All lands were acquired, and construction was completed in 2008. The Corps has transferred all lands to the DOI and SFWMD. The features are currently being operated under an Interim Water Control Plan. Initial operation of the features showed an area of concern in the southwest corner of the Las Palmas community. A construction solution to ensure the proper level of mitigation was completed in FY19 and transferred to the SFWMD for O&M.

(2) Conveyance and Seepage Control Features

Available funds are fully allocated to other components of the Modified Water Deliveries Project. It is expected that no further modifications to levees and canals will be completed under the MWD project. The following conveyance and seepage control features as outlined in the 1992 GDM (approved 1993) were completed or constructed. With these features constructed, water will be delivered from WCA-3A to the L-29 canal, under Tamiami Trail (U.S. Highway 41) to Shark River Slough.

  • Spillway structures S-355A and B in the L-29 Levee
  • S-333 modifications
  • Tigertail Camp raised
  • Pump Station S-356 between L-31N Canal and L-29 Canal
  • Degradation of the L-67 Extension Canal and Levee (4 of 9 miles degraded)
  • S-331 Command and Control (complete – added telemetry & remote control of conveyance features)

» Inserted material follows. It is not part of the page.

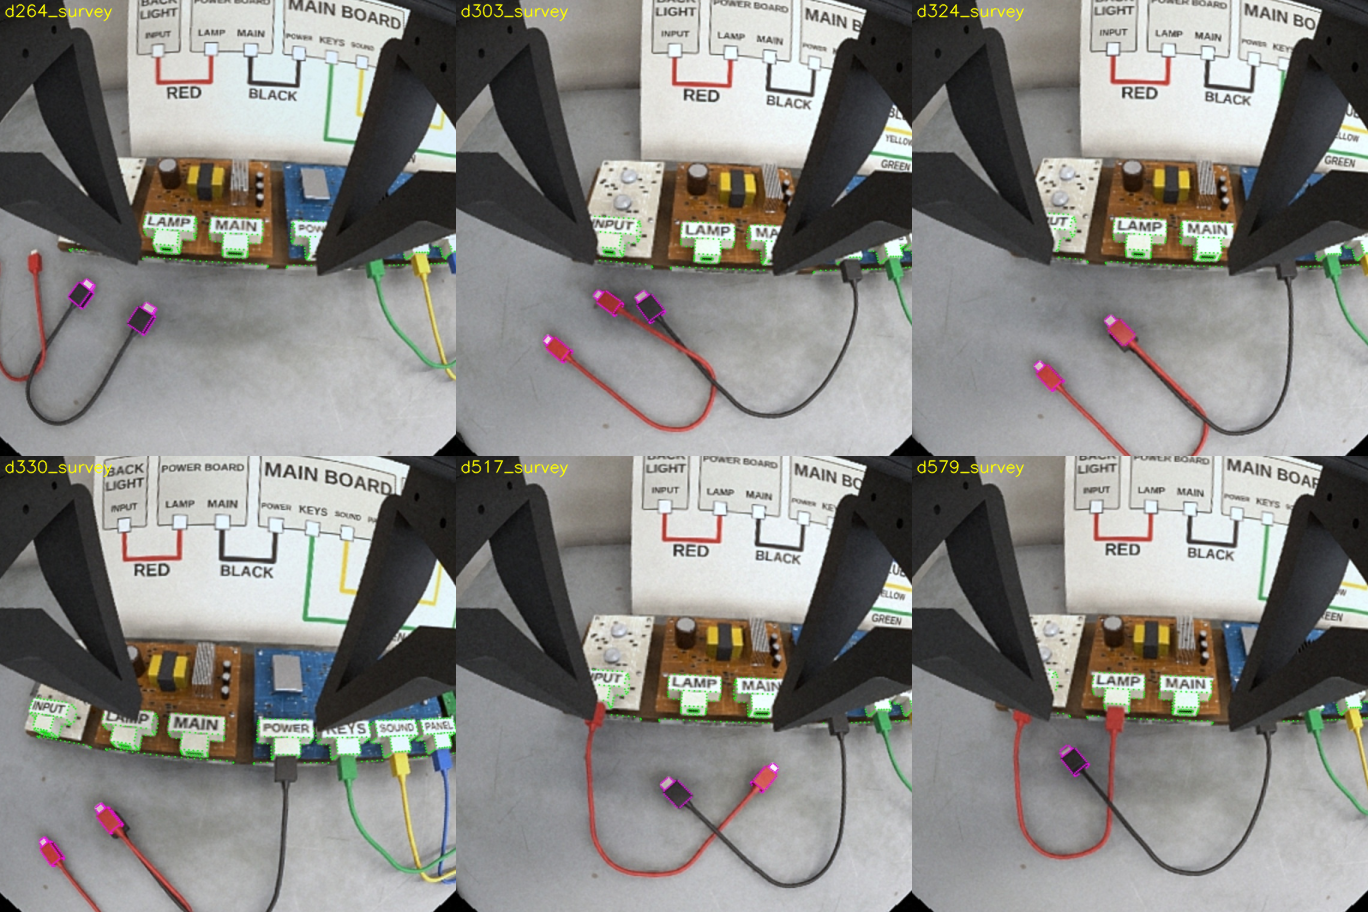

The following conveyance and seepage control features as outlined in the 1992 General Design Memorandum will not be completed.

  • Structures S-345 A, B, and C through the L-67A and C Levees
  • Structures S-349 A, B, and C in the L-567A Borrow Canal
  • Degradation of the L-67 Extension Canal and Levee (remaining 5 miles)

(3) Tamiami Trail Modifications

The USACE issued a construction contract to Kiewit Southern on 25 September 2009. The notice to proceed was accepted on 11 November 2009 and a groundbreaking ceremony took place on 4 December 2009. Construction of the bridge and road reinforcement was completed in 2014.

(4) Project Implementation Support

This component is ongoing. It includes project and program management support by the DOI and USACE, hydrological stream gage monitoring and wildlife monitoring, the combined operational plan, and project closeout. The project initiated incremental efforts to begin delivering more water to the ENP in FY15. The combined operational plan was completed in FY20 and has been implemented. Fiscal close-out of the project is underway.